Bez kategorii

Keczup

W Biedronce zobaczyłam na półeczce zagęszczone pomidory w wysokim, szklanym naczyniu. Zaciekawił mnie ten produkt, bo nie znalazłam na etykiecie żadnych konserwantów i nie był drogi. Stał się bazą mojego domowego keczupu.

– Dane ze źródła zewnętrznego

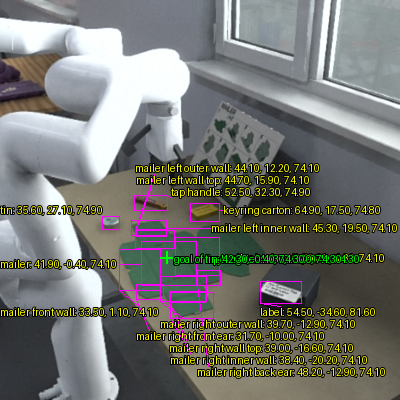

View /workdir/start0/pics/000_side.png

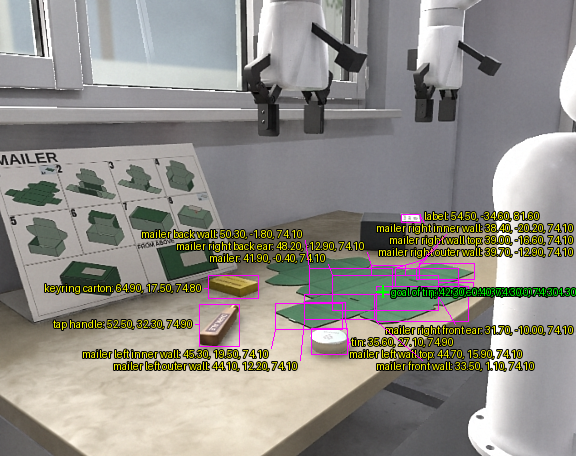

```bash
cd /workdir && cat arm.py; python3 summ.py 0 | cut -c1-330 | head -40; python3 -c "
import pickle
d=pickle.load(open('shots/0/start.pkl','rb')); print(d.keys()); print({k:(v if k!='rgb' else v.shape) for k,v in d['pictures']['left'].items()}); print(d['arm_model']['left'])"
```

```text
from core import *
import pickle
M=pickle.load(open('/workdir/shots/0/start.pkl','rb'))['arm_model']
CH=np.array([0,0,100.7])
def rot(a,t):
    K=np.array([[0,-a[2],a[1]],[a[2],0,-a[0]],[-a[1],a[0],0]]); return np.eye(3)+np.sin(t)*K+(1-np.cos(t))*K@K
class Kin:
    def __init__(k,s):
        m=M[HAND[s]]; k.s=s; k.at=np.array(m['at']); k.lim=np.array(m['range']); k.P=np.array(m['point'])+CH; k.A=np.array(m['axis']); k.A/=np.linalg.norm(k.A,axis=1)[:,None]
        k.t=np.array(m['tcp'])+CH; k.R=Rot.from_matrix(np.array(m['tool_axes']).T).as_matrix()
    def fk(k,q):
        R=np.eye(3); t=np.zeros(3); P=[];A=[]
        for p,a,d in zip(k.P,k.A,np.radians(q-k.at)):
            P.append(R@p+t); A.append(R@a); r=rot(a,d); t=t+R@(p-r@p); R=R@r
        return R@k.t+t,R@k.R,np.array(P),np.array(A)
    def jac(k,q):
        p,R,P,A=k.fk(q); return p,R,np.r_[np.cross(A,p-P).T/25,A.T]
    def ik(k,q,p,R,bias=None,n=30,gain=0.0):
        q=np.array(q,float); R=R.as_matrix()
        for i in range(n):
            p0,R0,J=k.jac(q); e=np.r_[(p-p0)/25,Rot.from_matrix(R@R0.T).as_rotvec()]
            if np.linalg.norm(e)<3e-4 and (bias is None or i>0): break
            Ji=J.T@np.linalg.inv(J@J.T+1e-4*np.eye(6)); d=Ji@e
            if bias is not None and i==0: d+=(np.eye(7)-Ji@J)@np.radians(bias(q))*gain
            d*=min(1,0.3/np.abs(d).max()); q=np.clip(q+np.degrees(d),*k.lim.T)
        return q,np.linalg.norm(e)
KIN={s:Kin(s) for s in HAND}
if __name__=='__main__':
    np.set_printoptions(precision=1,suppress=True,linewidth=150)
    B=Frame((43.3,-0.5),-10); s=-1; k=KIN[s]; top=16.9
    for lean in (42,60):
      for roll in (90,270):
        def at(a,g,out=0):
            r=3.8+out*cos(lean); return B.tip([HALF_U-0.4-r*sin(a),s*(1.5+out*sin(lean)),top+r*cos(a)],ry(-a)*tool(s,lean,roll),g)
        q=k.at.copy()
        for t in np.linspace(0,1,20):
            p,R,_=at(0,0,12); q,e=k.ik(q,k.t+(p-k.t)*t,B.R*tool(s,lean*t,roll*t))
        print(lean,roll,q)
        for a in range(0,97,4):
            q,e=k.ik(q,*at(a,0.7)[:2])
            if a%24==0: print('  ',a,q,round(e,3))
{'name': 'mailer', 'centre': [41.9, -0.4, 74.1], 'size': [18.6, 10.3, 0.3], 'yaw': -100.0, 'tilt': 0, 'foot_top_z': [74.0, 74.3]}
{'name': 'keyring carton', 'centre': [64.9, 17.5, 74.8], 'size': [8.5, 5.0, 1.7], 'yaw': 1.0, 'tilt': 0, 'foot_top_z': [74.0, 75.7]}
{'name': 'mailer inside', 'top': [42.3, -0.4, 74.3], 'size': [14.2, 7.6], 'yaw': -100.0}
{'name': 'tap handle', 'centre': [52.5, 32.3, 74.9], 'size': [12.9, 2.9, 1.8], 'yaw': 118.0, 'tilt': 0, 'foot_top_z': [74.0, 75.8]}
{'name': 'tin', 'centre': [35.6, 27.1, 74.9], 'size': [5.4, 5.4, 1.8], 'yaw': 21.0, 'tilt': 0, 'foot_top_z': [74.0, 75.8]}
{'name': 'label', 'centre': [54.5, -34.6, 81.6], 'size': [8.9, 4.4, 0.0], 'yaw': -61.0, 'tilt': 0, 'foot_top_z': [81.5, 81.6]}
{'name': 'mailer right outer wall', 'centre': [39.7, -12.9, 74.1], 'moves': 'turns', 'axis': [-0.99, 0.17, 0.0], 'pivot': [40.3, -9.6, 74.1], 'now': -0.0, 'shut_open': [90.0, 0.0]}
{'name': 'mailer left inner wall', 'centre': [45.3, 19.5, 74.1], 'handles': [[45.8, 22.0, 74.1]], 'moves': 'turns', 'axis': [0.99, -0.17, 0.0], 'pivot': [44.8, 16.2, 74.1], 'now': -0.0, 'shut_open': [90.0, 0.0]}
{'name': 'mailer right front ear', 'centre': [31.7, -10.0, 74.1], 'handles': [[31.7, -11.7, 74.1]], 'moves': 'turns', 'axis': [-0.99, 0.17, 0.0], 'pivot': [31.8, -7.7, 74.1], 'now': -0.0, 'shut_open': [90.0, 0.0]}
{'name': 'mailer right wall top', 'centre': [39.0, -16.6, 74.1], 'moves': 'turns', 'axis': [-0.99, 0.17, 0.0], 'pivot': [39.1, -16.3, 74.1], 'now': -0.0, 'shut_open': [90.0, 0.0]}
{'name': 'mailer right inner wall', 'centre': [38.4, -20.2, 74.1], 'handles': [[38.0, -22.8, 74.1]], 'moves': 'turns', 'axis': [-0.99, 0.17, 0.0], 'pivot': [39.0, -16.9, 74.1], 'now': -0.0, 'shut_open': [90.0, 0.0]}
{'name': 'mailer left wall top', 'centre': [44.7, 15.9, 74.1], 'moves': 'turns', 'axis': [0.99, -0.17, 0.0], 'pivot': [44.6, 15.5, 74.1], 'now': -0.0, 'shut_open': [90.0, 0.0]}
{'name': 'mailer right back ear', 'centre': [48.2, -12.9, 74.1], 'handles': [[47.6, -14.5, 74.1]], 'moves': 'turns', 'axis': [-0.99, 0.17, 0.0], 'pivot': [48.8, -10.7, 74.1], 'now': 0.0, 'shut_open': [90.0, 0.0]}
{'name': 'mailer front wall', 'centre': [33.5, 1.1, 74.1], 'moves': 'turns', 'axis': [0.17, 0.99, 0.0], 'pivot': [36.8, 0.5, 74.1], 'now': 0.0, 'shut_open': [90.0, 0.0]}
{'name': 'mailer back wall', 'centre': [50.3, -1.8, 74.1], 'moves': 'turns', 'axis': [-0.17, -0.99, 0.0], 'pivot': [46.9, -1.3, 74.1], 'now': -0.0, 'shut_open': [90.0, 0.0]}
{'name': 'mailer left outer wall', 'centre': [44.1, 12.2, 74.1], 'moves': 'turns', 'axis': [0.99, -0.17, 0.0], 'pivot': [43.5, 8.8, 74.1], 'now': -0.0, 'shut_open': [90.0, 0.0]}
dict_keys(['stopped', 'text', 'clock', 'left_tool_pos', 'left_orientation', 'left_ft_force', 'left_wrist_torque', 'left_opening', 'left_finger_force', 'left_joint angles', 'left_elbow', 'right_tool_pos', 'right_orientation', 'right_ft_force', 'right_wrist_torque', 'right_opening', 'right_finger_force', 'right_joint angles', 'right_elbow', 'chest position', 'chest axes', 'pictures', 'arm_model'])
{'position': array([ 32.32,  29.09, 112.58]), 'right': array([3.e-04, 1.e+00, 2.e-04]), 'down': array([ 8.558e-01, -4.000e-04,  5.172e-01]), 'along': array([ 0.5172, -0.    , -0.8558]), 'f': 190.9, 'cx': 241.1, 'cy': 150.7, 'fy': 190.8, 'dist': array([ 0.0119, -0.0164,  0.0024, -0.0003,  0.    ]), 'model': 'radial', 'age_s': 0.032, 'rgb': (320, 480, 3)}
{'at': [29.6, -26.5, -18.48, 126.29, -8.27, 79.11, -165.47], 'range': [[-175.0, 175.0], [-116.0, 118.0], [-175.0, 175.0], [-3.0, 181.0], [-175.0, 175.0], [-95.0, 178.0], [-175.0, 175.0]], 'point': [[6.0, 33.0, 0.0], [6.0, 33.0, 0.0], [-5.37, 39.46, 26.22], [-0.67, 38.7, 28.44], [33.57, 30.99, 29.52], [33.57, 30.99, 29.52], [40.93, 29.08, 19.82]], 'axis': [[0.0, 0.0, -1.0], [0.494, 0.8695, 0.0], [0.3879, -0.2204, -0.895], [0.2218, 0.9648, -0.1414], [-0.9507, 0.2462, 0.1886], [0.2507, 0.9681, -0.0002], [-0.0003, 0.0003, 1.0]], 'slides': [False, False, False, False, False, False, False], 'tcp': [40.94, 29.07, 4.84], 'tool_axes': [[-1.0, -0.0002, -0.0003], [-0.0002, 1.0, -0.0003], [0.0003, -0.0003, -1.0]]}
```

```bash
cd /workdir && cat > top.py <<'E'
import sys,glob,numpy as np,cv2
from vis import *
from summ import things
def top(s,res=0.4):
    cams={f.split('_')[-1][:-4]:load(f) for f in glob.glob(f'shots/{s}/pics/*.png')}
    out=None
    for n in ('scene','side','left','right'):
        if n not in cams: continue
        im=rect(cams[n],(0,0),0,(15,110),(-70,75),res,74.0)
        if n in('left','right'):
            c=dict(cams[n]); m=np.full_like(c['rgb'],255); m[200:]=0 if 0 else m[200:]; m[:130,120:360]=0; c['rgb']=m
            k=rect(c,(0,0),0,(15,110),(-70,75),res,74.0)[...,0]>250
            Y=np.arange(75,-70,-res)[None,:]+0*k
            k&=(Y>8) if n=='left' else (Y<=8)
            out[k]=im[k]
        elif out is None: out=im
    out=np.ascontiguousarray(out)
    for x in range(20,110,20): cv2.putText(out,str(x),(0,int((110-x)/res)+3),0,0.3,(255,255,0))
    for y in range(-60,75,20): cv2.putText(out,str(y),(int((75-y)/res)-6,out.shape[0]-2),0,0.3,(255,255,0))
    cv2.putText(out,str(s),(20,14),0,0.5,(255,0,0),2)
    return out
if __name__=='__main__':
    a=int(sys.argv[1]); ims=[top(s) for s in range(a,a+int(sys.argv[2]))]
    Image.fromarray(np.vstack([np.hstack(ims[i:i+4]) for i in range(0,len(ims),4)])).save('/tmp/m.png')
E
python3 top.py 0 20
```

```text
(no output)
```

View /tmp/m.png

Zawartość opakowania o objętości 700ml czekała, aż zrobię porządek z pomidorem „bawole serce” i czerwoną papryką. Starałam się, żeby zachować proporcję między składnikami 1:1:1. Warzywa skroiłam i zagotowałam z 1/4 kubka octu jabłkowego. Dodałam wielką, podsmażoną na maśle cebulę i gotowałam tak długo, aż zmiękła i nadała się do przetarcia. Następnie uzupełniłam zawartość garnka zagęszczonymi pomidorami. Na koniec doprawiłam cukrem, solą, oregano, bazylią, papryką ostrą i świeżym czosnkiem. Nie ma sensu podawać gotowej proporcji przypraw. Tutaj najlepszym doradcą będą nasze kubki smakowe. Każdy lubi co innego, a i warzywa danego gatunku mogą różnić się między sobą smakiem. Trzeba tylko uważać, żeby nie przesadzić z ziołami, bo nasze przetwory zgorzknieją.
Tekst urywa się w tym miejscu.